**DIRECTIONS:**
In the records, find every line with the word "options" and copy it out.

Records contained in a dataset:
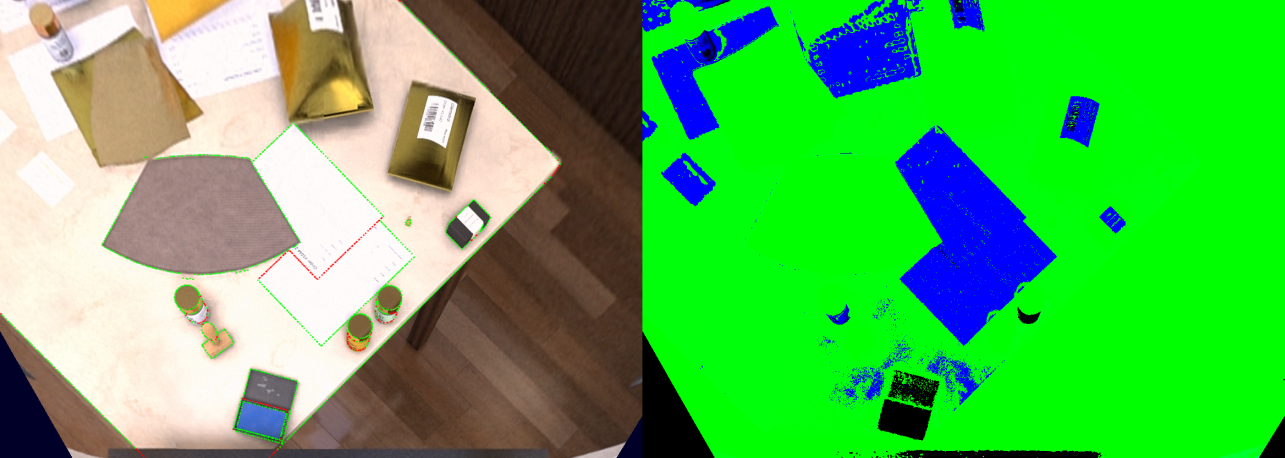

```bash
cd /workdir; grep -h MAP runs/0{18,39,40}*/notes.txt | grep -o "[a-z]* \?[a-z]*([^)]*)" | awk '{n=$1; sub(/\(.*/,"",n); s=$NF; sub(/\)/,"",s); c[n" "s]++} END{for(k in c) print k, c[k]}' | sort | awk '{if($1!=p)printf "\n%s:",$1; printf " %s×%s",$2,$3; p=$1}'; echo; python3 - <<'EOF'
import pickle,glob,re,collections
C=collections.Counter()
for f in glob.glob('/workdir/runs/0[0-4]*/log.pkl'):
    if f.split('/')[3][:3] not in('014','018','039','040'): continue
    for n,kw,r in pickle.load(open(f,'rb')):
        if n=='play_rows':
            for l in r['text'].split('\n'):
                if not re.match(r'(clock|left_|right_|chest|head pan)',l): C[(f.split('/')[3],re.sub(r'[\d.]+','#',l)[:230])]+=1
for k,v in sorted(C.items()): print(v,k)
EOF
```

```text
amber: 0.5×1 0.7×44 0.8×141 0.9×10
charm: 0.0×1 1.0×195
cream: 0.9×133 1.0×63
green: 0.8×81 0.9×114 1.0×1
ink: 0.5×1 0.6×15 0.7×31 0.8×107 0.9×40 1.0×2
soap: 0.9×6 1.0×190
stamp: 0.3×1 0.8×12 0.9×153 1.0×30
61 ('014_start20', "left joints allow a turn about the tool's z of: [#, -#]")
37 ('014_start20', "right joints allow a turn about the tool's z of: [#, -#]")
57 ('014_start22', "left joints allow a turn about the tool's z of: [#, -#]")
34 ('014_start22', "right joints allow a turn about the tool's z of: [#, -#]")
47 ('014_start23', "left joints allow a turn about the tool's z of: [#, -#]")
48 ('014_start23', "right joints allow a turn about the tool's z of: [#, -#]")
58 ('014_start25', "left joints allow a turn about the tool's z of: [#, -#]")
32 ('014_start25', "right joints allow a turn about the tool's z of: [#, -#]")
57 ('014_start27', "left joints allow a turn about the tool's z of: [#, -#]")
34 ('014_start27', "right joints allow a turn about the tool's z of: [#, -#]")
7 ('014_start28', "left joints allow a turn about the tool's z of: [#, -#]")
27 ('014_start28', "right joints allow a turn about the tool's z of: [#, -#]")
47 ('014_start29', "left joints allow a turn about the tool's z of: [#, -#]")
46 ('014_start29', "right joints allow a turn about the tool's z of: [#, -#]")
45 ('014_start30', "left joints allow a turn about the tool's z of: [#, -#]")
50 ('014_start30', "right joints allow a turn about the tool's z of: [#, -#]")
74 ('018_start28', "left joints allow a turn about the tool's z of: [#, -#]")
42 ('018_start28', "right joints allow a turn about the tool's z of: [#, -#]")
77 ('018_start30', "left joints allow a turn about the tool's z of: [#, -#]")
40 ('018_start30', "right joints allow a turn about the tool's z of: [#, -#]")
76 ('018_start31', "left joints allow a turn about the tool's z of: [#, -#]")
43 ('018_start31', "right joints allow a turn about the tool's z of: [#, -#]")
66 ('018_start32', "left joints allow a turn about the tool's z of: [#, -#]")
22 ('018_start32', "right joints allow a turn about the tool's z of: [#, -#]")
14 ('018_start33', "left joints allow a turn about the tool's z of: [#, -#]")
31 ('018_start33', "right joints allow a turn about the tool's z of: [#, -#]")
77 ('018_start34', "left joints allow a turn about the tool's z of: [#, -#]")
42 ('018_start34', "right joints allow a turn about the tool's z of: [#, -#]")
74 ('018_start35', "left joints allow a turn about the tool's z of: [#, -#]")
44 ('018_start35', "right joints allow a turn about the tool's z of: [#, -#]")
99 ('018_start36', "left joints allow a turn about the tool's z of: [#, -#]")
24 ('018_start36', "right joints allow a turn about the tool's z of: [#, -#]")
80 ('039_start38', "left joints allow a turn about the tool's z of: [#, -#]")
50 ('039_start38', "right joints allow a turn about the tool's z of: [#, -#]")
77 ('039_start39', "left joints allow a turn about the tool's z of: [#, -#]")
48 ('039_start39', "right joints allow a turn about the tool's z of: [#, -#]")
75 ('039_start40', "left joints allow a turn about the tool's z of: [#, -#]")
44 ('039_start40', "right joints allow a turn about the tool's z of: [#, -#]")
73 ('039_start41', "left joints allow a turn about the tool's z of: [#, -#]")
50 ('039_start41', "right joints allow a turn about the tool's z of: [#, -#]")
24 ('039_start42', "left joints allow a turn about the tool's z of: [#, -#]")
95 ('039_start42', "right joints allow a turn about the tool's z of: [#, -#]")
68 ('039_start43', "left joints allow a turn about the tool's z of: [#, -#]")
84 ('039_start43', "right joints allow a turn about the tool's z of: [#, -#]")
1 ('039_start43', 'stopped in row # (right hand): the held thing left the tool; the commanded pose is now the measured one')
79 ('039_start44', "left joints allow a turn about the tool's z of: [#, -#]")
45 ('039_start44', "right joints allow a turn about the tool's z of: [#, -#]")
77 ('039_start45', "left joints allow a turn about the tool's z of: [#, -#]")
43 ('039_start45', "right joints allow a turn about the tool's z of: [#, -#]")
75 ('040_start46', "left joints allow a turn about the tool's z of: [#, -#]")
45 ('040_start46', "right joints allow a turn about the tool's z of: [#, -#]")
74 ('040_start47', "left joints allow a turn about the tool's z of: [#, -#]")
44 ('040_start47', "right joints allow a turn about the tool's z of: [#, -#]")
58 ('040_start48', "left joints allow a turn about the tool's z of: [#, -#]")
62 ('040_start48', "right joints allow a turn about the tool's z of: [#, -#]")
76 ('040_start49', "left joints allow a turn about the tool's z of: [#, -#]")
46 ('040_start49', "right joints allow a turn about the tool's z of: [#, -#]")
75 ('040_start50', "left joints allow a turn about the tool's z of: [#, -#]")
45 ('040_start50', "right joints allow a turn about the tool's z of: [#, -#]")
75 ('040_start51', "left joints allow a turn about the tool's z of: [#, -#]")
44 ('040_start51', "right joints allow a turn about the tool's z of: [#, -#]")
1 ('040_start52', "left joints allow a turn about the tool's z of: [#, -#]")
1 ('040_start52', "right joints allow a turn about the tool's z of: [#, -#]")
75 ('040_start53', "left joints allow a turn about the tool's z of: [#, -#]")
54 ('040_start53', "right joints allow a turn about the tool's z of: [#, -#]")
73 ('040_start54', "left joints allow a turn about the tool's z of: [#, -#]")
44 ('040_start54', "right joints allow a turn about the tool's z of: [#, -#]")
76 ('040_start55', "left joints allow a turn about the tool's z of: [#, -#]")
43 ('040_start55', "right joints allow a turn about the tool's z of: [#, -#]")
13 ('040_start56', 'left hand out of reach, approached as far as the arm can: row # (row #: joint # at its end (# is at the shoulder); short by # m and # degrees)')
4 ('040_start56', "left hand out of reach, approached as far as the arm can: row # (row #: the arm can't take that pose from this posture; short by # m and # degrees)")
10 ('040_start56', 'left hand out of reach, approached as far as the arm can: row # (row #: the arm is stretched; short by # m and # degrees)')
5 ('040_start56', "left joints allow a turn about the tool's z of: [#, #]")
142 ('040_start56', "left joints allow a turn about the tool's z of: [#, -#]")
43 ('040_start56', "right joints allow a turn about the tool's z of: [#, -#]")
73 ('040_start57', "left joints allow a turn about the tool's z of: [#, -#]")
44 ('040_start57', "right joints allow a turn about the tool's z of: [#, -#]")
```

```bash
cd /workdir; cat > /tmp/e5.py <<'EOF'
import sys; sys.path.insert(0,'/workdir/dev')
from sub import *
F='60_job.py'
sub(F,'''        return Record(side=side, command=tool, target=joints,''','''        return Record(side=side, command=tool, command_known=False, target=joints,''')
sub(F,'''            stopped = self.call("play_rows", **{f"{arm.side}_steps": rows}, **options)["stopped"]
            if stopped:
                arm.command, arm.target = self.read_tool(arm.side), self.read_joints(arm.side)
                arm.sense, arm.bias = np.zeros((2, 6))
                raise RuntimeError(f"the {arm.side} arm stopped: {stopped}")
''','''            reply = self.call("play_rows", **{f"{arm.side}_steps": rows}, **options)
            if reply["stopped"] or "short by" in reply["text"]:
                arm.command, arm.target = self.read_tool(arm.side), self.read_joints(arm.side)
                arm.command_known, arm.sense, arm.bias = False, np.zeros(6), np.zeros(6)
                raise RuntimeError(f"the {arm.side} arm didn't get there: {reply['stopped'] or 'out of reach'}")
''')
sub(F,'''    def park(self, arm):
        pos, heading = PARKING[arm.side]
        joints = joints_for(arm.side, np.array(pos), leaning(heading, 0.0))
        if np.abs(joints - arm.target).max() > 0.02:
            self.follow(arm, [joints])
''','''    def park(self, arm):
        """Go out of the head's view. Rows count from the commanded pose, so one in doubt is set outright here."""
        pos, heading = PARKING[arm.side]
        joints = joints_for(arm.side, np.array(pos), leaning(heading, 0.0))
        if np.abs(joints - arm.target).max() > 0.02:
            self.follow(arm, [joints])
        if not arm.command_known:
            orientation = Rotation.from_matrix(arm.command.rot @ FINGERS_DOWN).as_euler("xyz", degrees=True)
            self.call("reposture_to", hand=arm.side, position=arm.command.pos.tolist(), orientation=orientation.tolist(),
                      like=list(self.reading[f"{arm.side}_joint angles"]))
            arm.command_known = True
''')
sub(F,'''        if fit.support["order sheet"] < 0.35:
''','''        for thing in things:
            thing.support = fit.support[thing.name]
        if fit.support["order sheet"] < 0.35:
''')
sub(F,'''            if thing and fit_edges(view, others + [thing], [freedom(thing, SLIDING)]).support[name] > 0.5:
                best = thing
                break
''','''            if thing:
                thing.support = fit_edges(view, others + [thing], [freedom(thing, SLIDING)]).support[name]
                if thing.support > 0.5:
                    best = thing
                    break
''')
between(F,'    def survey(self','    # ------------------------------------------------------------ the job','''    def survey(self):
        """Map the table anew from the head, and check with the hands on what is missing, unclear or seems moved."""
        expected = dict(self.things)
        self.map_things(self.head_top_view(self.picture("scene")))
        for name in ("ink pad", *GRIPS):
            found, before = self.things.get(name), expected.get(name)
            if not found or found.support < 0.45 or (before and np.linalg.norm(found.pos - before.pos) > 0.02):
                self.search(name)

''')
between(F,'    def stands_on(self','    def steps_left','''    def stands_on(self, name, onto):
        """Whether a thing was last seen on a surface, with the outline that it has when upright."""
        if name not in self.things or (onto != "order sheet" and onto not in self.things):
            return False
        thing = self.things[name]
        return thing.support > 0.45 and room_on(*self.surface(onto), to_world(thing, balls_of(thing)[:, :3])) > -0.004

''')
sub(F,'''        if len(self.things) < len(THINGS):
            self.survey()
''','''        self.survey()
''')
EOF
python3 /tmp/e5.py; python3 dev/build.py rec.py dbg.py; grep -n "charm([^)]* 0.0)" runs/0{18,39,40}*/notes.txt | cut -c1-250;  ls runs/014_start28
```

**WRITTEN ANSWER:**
sub(F,'''            stopped = self.call("play_rows", **{f"{arm.side}_steps": rows}, **options)["stopped"]
''','''            reply = self.call("play_rows", **{f"{arm.side}_steps": rows}, **options)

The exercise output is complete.